Lattice-based cryptography. Over the past few decades, lattice-based cryptography has emerged as a prime candidate for develo** efficient, versatile, and (potentially) quantum-resistant cryptographic primitives; e.g. [Reg05, ADPS16]. The security of these primitives relies on the hardness of certain lattice problems, such as finding short lattice vectors. The fastest known method for solving many hard lattice problems is to use (a variant of) the BKZ lattice basis reduction algorithm [Sch87, SE94], which internally uses an algorithm for solving the so-called Shortest Vector Problem (SVP) in lower-dimensional lattices: given a description of a lattice, the Shortest Vector Problem asks to find a shortest non-zero vector in this lattice. These SVP calls determine the complexity of BKZ, and hence an accurate assessment of the SVP hardness directly leads to sharper security estimates and tighter parameter choices for lattice-based primitives.
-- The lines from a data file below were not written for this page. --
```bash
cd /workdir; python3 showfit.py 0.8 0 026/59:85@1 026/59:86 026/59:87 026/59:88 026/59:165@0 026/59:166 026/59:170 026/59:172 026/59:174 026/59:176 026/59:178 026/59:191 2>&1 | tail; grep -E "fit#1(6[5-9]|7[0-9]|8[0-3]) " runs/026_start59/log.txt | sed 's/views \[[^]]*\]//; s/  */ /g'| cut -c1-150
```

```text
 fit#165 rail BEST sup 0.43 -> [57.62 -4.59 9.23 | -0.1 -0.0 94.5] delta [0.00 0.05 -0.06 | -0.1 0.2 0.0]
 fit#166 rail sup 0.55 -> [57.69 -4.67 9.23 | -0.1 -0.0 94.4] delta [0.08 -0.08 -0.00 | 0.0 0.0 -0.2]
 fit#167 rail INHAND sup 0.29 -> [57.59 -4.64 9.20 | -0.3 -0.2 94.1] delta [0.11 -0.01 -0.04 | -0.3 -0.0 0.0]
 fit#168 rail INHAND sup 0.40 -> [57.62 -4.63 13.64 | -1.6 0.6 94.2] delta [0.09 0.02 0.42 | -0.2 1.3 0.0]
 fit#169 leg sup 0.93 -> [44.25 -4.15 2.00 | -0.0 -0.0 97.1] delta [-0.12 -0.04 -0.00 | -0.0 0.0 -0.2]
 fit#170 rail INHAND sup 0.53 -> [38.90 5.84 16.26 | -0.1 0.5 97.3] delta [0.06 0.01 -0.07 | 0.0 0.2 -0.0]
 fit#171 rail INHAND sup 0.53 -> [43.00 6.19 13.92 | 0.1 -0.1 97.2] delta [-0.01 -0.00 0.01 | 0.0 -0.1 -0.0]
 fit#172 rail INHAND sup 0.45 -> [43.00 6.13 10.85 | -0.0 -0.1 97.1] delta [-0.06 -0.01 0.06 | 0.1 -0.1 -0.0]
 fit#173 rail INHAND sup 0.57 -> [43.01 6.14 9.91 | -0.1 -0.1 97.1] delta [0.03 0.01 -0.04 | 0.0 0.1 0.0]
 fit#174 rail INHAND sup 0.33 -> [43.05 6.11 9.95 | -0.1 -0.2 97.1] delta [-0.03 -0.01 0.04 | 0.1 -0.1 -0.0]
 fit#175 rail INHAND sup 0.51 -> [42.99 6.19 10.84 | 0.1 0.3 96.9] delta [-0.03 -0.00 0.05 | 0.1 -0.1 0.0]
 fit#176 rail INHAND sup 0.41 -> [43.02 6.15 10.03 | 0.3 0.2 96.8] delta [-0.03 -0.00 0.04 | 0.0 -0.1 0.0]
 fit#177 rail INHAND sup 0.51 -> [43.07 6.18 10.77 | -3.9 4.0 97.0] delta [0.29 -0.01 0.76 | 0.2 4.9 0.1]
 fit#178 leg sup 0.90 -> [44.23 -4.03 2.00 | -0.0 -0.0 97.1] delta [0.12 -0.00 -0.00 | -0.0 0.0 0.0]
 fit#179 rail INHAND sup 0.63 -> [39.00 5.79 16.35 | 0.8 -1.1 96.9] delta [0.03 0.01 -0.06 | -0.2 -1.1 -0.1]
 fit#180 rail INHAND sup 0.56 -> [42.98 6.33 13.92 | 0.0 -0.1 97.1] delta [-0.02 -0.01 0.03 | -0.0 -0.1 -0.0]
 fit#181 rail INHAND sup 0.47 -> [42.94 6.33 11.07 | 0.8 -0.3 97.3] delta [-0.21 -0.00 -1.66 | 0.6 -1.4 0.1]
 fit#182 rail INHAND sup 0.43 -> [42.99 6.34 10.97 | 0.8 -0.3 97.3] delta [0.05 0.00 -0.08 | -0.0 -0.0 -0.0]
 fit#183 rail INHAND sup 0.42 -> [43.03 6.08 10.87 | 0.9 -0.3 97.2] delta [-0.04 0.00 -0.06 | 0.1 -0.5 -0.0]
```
Algorithms for solving SVP. Currently, state-of-the-art algorithms for solving exact SVP can be classified into two groups, based on their asymptotic time and memory complexities in terms of the lattice dimension n: (1) algorithms requiring super-exponential time (\(2^{\omega (n)}\)) and \(\mathrm {poly}(n)\) space; and (2) algorithms requiring both exponential time and space (\(2^{\varTheta (n)}\)). The former includes a family of so-called lattice enumeration algorithms [Kan83, FP85, GNR10], which currently perform best in practice and are used inside BKZ [Sch87, CN11]. The latter class of algorithms includes lattice sieving [AKS01, NV08, MV10], Voronoi-based approaches [AEVZ02, MV10, Laa16] and other techniques [BGJ14, ADRS15]. Due to the superior asymptotic scaling, these latter techniques will inevitably outperform enumeration in sufficiently high dimensions, but the large memory requirement remains a major obstacle in making these algorithms practical.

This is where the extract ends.